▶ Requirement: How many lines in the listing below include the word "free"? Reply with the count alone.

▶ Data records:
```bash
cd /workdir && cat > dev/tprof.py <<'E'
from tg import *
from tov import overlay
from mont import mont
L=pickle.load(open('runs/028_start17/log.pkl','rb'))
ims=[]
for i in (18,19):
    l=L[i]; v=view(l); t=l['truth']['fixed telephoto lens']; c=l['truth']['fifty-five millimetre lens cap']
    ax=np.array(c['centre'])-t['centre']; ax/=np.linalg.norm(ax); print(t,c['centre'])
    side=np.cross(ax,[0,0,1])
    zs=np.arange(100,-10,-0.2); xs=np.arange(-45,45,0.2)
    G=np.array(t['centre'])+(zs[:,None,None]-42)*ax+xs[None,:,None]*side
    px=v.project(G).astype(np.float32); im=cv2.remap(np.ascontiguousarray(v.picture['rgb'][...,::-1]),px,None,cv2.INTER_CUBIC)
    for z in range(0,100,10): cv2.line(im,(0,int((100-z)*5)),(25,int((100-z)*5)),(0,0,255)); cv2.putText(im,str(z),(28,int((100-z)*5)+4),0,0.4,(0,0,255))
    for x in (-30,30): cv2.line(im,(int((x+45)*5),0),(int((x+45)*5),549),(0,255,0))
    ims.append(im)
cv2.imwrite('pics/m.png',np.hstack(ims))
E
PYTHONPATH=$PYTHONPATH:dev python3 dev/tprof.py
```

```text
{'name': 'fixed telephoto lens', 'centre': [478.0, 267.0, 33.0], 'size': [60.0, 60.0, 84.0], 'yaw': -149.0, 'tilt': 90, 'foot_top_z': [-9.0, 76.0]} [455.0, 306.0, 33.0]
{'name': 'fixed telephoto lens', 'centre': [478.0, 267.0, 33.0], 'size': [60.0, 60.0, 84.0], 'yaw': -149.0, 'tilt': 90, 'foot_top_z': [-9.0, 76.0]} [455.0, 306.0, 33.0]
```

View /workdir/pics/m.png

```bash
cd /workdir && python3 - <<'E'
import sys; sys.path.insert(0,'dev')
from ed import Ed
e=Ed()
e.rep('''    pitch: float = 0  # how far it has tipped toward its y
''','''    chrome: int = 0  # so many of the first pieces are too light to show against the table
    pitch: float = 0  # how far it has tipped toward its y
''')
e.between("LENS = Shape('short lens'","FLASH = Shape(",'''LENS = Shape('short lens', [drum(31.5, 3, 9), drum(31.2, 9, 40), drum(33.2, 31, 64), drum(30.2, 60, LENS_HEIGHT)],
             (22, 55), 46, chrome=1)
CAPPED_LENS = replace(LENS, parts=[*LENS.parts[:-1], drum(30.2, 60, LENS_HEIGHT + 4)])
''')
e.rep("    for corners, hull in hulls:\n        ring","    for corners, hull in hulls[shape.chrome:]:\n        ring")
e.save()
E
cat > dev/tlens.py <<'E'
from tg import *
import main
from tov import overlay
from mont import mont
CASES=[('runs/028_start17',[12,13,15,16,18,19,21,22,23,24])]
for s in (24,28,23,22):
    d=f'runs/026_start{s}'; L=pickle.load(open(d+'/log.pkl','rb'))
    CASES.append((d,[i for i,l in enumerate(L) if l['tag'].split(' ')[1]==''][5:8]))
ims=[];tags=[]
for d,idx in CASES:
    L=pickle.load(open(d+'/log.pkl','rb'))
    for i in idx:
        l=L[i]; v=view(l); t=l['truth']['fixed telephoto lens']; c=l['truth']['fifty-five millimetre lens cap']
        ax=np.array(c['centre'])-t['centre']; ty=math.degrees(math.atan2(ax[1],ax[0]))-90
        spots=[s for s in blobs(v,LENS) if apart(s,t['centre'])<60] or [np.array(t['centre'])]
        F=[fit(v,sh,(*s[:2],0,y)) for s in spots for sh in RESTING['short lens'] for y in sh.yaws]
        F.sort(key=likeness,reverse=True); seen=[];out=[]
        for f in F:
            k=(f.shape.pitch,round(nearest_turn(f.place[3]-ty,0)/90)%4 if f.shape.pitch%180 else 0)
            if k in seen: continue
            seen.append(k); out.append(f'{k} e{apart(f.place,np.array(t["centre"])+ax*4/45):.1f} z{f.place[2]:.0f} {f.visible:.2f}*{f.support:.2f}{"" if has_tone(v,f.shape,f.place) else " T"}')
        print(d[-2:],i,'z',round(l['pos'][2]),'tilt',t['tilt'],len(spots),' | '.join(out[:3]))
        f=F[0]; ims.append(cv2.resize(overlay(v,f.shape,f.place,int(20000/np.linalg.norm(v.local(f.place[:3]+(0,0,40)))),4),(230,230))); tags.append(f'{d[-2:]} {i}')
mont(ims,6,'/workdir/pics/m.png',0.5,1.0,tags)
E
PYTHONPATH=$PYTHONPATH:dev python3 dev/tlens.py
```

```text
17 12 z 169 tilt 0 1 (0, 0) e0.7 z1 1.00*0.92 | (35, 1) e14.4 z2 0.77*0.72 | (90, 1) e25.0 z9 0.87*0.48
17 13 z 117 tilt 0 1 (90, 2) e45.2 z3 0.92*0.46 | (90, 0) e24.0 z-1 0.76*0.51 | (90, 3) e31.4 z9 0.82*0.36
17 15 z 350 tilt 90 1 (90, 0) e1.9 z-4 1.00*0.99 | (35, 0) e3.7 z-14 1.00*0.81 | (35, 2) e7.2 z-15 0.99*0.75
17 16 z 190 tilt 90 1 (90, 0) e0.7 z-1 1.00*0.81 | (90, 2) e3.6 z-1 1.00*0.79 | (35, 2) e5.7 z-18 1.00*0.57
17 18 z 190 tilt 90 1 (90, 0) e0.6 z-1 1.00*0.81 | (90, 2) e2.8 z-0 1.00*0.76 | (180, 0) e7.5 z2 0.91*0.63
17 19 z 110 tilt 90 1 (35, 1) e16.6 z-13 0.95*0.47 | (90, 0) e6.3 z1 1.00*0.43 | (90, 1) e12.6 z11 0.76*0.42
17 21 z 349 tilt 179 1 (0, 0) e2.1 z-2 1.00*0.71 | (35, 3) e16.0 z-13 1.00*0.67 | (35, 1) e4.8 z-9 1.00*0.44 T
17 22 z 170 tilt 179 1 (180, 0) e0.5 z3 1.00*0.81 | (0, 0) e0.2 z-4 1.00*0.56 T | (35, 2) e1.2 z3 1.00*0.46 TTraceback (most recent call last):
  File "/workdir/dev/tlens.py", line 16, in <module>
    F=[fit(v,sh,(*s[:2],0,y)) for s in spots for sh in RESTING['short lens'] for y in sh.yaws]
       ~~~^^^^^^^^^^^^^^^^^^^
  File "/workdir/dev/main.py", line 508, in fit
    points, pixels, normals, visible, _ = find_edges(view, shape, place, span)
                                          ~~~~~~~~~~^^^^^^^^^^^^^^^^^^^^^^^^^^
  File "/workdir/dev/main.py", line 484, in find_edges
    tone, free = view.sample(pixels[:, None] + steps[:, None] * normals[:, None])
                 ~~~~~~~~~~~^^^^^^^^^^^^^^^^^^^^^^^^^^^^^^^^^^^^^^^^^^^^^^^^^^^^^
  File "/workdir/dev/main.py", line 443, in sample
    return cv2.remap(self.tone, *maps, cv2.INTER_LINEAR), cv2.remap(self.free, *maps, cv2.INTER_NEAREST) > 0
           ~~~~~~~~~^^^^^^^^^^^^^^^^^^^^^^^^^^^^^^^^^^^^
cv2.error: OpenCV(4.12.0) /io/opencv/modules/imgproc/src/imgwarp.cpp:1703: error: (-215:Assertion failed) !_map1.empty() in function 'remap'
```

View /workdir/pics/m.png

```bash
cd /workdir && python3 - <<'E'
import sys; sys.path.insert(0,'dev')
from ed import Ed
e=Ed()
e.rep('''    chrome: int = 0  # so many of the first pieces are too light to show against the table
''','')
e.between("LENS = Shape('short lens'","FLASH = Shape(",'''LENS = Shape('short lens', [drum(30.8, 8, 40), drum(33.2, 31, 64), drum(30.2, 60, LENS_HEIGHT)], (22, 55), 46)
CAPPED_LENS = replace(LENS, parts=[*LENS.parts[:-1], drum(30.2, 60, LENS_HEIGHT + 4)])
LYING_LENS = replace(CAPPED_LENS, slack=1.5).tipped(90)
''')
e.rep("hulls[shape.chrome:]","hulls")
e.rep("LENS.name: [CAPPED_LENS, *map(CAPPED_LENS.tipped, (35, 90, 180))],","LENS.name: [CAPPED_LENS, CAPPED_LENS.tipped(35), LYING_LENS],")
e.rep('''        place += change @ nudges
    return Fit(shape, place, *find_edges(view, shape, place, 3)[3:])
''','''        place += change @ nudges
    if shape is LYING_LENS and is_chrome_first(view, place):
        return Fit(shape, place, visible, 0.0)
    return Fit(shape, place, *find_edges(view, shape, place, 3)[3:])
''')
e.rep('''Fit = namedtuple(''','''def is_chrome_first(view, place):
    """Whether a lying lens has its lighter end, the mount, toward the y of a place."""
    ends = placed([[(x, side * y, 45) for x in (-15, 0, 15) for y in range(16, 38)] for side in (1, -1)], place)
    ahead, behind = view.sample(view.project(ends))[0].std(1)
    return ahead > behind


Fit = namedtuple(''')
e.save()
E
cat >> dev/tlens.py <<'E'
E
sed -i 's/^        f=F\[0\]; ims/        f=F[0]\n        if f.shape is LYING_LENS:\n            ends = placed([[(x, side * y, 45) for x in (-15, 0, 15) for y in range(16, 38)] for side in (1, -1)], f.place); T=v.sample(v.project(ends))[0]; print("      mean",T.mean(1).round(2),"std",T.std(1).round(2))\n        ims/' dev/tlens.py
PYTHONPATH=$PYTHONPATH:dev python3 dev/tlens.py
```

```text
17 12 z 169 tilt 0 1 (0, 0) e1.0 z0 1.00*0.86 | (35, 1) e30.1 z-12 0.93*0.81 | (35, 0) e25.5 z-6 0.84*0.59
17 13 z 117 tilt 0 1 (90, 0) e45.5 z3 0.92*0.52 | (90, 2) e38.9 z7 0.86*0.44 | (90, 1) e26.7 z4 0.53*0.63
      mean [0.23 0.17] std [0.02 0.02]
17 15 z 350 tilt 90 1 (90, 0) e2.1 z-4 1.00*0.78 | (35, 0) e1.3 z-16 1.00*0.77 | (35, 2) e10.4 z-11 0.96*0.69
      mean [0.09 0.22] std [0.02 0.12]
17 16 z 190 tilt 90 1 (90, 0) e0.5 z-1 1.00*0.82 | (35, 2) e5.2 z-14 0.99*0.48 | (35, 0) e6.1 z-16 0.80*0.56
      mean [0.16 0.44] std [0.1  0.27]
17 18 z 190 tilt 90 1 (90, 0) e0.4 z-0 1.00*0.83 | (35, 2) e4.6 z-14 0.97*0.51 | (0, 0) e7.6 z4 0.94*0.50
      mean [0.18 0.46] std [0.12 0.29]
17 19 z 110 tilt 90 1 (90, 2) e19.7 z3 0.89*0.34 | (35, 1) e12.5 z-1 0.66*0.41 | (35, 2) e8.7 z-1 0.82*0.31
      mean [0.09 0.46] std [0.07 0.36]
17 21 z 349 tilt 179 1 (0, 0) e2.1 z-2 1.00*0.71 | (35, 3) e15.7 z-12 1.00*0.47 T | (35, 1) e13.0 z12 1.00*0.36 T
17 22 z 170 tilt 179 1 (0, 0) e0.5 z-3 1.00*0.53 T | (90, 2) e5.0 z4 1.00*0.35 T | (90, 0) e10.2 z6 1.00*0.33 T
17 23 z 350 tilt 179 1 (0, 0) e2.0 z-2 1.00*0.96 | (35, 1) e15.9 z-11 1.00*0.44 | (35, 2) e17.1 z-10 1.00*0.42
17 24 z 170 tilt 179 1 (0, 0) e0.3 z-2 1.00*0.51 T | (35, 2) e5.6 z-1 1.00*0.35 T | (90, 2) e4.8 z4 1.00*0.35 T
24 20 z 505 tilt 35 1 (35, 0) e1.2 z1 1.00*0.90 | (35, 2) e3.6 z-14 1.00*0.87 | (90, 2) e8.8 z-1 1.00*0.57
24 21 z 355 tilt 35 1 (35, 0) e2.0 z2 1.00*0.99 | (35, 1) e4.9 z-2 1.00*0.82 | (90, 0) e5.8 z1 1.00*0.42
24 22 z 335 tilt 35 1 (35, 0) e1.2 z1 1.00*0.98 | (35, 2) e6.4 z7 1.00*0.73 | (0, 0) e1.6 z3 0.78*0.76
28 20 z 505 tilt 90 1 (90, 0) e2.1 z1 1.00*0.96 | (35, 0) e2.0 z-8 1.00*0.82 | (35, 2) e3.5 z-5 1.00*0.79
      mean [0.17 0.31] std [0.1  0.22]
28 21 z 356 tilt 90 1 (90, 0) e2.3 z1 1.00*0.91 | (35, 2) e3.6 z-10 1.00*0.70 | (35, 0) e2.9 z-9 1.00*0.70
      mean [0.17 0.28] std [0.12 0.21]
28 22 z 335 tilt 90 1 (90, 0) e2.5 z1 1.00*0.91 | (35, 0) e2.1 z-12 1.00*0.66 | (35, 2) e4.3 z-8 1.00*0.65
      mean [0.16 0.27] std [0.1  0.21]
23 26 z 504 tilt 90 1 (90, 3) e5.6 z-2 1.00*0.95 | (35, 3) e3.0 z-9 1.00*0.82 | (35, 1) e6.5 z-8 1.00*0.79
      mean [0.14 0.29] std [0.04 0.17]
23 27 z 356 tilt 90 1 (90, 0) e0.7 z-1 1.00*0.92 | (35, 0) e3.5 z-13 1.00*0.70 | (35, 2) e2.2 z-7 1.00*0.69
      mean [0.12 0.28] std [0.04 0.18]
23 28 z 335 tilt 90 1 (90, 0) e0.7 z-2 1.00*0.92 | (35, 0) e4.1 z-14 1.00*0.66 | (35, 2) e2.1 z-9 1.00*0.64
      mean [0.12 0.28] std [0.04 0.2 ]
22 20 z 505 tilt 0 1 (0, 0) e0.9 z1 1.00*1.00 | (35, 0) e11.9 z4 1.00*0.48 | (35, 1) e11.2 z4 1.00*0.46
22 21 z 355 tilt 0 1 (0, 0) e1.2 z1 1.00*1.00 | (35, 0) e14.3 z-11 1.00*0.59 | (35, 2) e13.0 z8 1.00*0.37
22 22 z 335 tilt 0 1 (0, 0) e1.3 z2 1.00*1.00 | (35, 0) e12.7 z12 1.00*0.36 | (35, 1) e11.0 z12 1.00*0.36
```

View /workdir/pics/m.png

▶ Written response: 2